Voy a la oficina y la jefa con su voz de hiel me pregunta por el secretario.Me mira tratando de descubrir alguna seña que la haga deducir que soy una delicada perra. Mis labios gruesos mantienen el color, el maquillaje exacto. Mi cabello tiene aroma, exhalo mar, montaña y limonarias. Todo tiene un sentido de orden que nunca pierdo.
Mi superiora cree que no me doy cuenta; cuando salgo, una guarura del secretario me sigue. Voy en el carro de la institución, pero siempre detrás. Qué estúpida sería si les hiciera saber que me doy cuenta. Regreso con mi trabajo realizado, el operador me compra una soda. No hay nada de extraño que el anciano me tome del brazo y roce mi cintura. Me dejo, pues se que eso ánima su interior que todo hombre lleva.
Regreso a casa y por las cortinas observo a un par de sujetos que rondan el edificio. Todos los días es lo mismo. Al señor secretario cada vez lo veo más desesperado, sabe que ya no tardaré en irme a mi país, que el agregado cultural en la embajada es un viejo compañero de mi padre. Ya me dieron la liberación del servicio, me lo dieron mucho antes que todos los pasantes, fue una gracia de su poder, de mi discreta coquetería con palabras ensambladas con perfección.
Acepté que sus labios rodaran por mi mejilla y su brazo cubriera mi cintura con la mano extendida para abarcar parte de mis caderas. Esa noche fingí salir y despiste a mis vigilantes. Casi a la media noche escuché la llave del departamento abriendo la cerradura, no me asusté, sabía quién era. Vestida con sencillez esperaba, pasé la noche con él. Y poco antes de que abriera el día, lo insté a que se fuese. MI joven amante llegó a mi oficina y cuarenta y ocho horas después derretimos las vetas de la madera.
El día fue una calca del anterior, el secretario desesperado, la jefa de personal escaneando mi manera de vestir, interrogándome con los ojos. El operador del auto, comprándome la soda y tocando discretamente mi cintura.
Me iré por la noche, el avión sale en la madrugada. Escribí una carta pormenorizando el acoso del secretario en la embajada.
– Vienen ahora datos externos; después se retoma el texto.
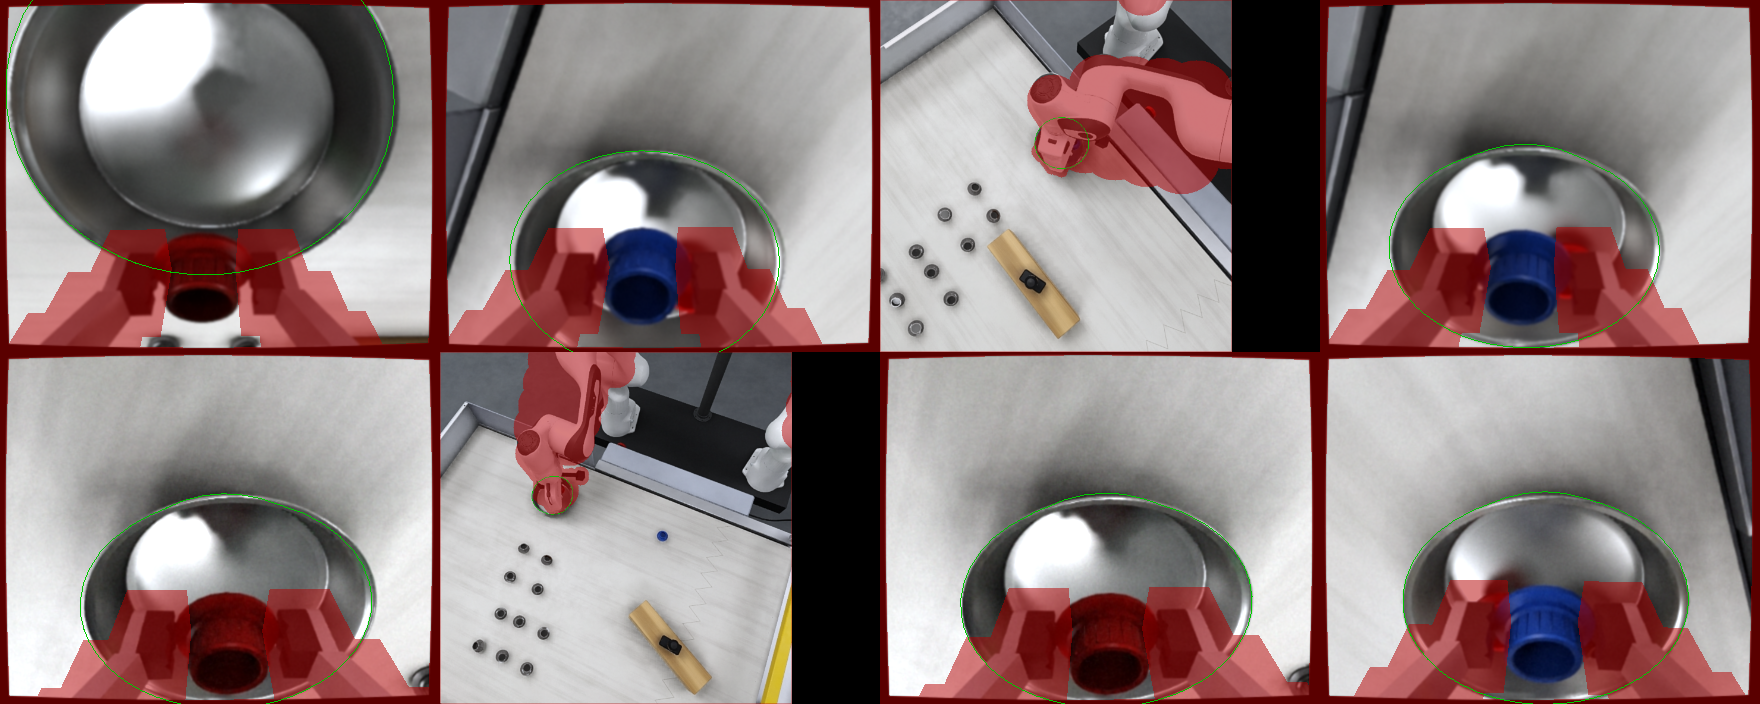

Algo pasará, En el avión recordaba la belleza del paisaje, el agradecimiento de la gente humilde y mis orgasmos en cadena con la boca maravillosa del joven estudiante.
Vente conmigo, le dije. Y él con el fuego de sus ojos, no me dio descanso hasta que la madrugada nos alcanzó.

Por el hospital

Los pasillos del hospital se iluminan con luz fría. la gente va o viene. El camillero  lleva una embarazada, o un herido desangrándose hacia el quirófano. Se oye la prisa de la enfermera con su carro de medicinas porque hay un enfermo infartado. Por los pasillos caminan los familiares deshechos en silencio, otros, callando gemidos con el pañuelo en la boca. Van y vienen penas. esperanzas. Las embarazadas caminan de un lado a otro, cargando el peso de su hijo por nacer, en silencio, piden a la virgen que el niño no llegue mal hecho. Por los pasillos corren historias, pocas de alegría. En los pasillos que dan a la sala de espera de urgencias, hay preocupación, angustia y una miríada de oraciones que buscan salida empujándose hacia el cielo.niña enferma.jpg

La graduación

La pelota hizo una parábola, llegó al ángulo de la portería. «gol gritó el respetable.»El portero inmóvil; la pelota rebotó en una fina malla tejida en el ángulo. La araña aprobó el examen final y se fue a festejar.